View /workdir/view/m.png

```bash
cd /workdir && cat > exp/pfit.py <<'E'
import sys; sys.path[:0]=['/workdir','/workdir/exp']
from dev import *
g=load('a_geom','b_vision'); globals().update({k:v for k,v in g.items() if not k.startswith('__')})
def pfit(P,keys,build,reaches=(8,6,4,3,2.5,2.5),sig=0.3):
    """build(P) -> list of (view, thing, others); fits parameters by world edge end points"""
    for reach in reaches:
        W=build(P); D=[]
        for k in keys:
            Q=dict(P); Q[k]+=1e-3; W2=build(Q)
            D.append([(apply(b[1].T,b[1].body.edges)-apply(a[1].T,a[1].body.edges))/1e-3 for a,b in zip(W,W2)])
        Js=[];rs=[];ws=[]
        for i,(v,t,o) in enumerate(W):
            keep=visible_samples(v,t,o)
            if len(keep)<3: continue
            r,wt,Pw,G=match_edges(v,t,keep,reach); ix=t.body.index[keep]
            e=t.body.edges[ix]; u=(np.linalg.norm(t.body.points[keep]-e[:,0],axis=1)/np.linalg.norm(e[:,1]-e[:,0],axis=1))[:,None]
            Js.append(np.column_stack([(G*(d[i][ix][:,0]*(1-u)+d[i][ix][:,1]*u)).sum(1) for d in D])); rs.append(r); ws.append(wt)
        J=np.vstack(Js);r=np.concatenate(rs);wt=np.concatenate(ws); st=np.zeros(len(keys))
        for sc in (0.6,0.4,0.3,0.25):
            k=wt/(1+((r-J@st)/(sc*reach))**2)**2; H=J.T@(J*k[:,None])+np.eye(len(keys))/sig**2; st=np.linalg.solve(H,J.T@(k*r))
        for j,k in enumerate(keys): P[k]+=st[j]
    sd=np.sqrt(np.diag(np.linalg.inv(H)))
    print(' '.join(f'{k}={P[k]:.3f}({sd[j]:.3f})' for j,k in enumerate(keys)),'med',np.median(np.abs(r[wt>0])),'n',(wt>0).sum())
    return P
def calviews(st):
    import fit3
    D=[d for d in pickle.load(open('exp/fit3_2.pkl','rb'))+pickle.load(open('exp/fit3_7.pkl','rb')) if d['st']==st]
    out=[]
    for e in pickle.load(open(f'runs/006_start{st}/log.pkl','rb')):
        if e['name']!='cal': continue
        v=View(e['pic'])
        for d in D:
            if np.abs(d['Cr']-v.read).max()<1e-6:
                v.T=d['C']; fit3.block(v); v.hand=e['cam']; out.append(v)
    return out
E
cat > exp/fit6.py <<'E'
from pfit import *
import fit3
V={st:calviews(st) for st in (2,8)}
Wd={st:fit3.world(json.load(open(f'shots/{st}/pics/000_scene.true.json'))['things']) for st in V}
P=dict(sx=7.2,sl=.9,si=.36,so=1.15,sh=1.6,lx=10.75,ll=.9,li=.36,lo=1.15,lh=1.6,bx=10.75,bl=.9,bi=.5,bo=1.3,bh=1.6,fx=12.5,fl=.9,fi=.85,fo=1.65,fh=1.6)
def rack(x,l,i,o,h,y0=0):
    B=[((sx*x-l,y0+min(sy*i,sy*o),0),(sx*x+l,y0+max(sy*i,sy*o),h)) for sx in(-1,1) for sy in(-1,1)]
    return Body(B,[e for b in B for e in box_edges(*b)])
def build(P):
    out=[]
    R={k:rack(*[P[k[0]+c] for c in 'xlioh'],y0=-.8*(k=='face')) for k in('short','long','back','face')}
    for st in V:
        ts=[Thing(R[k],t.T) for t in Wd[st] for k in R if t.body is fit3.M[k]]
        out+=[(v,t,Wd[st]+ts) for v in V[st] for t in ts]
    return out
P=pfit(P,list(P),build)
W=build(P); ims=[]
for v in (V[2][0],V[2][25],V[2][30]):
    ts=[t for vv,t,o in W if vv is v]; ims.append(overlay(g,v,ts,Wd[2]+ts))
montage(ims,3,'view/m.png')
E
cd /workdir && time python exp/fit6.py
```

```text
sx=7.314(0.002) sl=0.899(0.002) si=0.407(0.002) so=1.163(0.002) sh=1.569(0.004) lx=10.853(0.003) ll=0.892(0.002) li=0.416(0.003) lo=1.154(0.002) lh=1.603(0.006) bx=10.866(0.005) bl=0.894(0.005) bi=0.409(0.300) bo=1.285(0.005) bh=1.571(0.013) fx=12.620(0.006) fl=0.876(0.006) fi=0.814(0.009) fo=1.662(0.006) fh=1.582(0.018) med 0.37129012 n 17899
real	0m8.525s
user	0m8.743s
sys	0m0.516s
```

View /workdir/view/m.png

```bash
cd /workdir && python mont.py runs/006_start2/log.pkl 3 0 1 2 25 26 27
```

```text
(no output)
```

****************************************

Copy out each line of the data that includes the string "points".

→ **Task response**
    """build(P) -> list of (view, thing, others); fits parameters by world edge end points"""
            e=t.body.edges[ix]; u=(np.linalg.norm(t.body.points[keep]-e[:,0],axis=1)/np.linalg.norm(e[:,1]-e[:,0],axis=1))[:,None]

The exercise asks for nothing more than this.